There are also great 8port switches which I know for certain support jumbo frames. If I get two is it the same as one 16port switch? How do I connect them? Any information would be great. I plan on hooking up my consoles perhaps and a print server as well. If you could recommend me a great wireless (G with wireless-N future capability maybe?) print server on the cheap, that'd be helpful too. Thanks again, to anyone who responds!
One more thing, there's also some advertised as being "copper." Does this mean they just run cooler or dissipate heat better?

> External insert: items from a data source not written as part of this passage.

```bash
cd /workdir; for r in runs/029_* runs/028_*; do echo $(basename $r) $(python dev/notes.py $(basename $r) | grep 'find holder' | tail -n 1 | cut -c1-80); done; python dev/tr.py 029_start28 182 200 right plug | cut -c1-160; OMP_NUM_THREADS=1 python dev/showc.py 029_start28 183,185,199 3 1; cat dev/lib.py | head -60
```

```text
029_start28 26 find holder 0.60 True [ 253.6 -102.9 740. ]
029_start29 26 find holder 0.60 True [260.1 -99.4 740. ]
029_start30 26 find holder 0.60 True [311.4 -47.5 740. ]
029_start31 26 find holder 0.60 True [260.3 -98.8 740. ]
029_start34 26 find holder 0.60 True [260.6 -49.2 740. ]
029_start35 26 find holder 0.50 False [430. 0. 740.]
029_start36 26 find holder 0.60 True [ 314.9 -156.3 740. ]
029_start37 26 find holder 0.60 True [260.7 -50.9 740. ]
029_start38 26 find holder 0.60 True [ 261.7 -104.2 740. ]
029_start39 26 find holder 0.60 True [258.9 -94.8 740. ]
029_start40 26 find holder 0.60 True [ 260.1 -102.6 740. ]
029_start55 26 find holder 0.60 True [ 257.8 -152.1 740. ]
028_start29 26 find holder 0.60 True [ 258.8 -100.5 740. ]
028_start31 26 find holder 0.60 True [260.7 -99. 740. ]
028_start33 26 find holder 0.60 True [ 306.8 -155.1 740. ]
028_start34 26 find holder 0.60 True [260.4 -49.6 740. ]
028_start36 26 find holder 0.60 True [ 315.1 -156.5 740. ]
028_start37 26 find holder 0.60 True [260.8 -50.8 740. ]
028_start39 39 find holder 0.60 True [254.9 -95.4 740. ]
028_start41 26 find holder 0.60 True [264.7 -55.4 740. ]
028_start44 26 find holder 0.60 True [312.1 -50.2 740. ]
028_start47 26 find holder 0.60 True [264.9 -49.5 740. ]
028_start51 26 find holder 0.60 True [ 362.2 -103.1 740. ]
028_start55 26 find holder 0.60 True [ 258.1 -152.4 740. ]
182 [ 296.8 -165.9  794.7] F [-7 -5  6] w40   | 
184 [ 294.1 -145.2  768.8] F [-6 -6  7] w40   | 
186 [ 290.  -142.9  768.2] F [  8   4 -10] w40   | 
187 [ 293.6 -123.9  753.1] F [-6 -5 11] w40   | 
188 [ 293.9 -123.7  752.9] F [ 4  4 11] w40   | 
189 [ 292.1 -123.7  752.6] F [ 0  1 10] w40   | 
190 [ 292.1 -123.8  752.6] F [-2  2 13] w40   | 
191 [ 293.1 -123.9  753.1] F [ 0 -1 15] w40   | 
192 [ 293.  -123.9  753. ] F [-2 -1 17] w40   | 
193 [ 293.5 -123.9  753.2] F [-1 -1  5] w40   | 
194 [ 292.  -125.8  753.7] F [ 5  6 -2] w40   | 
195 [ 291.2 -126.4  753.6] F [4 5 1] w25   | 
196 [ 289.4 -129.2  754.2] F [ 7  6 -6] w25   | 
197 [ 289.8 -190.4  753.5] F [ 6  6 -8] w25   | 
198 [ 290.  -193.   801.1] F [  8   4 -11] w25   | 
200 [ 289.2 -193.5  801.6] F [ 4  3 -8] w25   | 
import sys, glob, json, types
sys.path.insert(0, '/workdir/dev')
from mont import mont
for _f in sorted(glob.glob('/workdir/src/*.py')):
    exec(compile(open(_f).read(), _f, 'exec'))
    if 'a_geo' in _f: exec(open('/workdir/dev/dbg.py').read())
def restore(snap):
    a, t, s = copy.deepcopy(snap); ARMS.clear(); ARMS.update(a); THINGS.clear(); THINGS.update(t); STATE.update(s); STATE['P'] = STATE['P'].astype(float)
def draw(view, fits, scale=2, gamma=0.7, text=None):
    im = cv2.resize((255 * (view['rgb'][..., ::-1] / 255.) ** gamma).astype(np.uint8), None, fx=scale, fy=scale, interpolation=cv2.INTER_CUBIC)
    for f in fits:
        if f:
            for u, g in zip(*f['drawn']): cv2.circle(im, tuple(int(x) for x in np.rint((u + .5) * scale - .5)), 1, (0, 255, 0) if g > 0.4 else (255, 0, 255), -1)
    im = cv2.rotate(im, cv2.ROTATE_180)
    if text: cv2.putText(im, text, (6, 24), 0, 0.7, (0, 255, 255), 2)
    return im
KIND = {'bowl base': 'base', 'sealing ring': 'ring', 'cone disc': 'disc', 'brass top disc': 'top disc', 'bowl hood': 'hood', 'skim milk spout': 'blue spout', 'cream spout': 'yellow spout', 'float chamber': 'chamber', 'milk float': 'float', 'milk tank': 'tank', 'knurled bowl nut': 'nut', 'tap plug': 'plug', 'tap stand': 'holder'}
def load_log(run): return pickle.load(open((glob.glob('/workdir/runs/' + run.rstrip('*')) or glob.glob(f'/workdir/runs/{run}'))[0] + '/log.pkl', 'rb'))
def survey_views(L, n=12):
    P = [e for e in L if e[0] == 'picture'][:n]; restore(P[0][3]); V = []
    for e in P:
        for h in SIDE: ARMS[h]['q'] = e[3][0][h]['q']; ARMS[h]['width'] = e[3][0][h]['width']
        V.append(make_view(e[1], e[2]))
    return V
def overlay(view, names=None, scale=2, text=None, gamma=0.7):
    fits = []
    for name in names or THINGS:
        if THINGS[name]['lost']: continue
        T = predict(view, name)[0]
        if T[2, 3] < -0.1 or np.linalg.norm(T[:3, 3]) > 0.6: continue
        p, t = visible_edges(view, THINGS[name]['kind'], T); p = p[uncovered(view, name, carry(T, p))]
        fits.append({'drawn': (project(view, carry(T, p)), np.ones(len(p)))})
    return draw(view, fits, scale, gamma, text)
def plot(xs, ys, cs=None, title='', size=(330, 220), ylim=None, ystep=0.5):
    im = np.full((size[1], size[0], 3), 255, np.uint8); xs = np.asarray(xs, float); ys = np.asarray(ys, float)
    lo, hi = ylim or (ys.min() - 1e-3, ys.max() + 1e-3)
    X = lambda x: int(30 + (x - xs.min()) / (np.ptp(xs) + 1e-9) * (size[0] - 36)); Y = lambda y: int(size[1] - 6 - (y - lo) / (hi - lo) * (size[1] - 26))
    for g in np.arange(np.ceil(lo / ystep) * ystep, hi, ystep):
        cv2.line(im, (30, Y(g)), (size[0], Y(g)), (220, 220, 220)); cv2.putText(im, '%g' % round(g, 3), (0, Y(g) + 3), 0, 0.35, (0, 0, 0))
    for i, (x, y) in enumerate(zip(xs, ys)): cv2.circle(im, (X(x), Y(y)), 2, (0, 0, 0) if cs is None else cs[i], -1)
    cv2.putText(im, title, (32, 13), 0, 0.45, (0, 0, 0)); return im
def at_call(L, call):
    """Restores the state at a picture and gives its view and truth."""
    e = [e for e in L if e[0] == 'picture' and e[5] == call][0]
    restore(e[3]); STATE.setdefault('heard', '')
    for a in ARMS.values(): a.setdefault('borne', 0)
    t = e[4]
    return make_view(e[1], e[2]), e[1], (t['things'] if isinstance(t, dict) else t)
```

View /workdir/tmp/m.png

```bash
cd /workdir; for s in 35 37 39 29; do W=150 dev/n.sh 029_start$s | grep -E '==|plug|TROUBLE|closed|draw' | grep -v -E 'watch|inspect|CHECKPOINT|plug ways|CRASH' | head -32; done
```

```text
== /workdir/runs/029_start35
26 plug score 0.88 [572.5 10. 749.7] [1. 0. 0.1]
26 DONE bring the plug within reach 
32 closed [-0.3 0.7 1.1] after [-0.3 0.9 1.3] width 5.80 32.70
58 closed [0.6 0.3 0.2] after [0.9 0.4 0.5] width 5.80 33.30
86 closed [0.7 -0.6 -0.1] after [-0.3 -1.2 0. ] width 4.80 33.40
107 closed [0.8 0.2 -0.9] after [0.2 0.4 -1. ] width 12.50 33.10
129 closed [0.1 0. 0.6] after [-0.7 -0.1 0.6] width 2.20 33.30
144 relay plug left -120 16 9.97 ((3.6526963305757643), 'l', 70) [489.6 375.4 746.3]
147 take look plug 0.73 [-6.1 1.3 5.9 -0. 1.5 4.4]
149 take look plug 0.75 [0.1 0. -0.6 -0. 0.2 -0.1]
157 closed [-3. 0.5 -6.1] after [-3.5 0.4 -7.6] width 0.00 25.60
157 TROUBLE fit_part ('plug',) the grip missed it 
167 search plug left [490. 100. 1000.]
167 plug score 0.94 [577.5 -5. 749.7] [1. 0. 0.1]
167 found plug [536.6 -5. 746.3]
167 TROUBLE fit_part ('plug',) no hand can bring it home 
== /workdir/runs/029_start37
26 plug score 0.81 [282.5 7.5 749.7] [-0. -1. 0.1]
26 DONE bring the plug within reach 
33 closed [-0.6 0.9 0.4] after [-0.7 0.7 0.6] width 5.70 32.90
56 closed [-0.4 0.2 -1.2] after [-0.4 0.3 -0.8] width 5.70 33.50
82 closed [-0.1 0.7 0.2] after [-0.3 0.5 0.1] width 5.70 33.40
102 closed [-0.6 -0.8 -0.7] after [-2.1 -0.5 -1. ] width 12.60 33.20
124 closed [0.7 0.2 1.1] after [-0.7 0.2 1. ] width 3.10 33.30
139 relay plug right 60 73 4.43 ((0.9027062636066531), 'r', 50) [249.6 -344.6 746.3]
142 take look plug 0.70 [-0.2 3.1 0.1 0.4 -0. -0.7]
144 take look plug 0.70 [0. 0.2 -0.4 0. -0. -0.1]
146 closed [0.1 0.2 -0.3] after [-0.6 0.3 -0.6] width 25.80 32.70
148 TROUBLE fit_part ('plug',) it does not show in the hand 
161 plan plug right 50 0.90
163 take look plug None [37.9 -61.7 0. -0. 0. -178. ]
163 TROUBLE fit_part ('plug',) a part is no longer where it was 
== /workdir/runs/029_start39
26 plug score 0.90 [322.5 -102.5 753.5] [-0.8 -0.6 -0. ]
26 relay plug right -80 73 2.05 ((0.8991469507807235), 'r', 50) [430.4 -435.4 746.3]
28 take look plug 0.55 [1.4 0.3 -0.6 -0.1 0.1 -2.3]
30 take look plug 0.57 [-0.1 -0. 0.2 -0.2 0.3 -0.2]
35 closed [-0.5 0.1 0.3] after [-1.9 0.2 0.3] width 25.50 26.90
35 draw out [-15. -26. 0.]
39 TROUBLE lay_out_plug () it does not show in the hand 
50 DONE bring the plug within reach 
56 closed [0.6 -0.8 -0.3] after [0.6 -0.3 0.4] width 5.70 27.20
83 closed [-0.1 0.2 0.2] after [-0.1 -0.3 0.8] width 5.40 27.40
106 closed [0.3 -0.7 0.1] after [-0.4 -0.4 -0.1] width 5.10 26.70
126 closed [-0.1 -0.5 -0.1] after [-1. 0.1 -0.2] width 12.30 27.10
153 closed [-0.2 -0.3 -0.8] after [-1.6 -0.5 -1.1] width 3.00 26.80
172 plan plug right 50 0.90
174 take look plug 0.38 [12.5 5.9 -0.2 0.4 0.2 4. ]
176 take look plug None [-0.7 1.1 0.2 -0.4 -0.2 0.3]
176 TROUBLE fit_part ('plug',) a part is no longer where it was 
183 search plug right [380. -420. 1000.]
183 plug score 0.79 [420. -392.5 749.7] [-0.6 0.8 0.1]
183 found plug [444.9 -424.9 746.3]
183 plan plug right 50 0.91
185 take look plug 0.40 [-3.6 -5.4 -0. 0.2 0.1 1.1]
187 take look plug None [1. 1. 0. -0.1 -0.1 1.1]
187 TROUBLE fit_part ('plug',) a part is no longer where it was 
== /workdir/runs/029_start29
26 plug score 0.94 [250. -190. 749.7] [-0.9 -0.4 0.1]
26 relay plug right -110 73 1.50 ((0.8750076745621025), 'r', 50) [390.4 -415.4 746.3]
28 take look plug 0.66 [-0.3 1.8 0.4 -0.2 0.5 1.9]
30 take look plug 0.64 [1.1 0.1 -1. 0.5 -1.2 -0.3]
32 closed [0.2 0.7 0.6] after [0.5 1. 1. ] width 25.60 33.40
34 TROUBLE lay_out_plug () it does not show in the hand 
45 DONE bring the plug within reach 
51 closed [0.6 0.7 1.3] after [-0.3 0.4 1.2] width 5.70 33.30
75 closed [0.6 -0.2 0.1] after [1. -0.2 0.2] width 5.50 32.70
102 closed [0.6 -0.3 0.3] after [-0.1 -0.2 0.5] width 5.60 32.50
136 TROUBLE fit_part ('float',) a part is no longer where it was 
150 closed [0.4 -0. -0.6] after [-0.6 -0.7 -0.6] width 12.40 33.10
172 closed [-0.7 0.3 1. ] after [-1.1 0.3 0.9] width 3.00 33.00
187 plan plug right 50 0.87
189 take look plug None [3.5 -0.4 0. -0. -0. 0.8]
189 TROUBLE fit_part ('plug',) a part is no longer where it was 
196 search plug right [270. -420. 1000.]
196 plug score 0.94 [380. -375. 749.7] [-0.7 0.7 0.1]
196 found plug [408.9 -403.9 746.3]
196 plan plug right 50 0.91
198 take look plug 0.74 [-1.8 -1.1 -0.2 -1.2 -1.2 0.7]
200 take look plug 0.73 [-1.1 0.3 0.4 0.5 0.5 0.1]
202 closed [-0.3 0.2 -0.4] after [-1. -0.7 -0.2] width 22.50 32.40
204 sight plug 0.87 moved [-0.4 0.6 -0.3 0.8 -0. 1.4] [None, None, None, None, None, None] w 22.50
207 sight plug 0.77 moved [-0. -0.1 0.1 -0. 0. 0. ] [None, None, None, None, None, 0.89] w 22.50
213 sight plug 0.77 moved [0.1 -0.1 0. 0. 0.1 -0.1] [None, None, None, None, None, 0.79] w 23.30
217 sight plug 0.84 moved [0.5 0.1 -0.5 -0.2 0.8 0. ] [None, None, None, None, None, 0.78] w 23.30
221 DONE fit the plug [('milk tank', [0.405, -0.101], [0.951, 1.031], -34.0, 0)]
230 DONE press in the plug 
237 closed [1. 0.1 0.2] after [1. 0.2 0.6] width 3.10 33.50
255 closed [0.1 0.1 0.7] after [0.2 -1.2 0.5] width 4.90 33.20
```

You could get 8 port switches and connect them with a cross over cable, unless they have MDX ports (auto-crossover), in that case you can use a standard cable instead. If you pursue that path, you will loose 1 port on each switch, giving you an effective 14 port switch. The other thing you will loose is speed between the two switches; 1 16 portswitch will, in general, have a greater non-blocking backplane bandwidth than 2x8 port switches. (I can describe this more if you want.)
edit:
Never mind
The other thing is the '5-4-3 rule' for networking might come into play. You can only cascade so many devices on a network before having problems.
{Router}--{Gigabit switch}--{Gigabit switch}--{wireless access point}
I never really understood if this applied to switched networks or just 'hubs'
Can't help you with a wireless print server, my experience is with wired. I have a built in printserver on my OKI 5150 (works great) and prior had a Intel 3 port print server connected to a HP 5L (old laser -worked good) and a HP 11x17 inkjet (worked but was a PITA) I would recomend avoiding wireless and get a wired device (preferably built into the printer), may save you many headaches.
Copper just means they use copper cabling as noted above, fiber (or rare now, coax) are the other options. Fiber is common enough with gigabit to need to differentiate.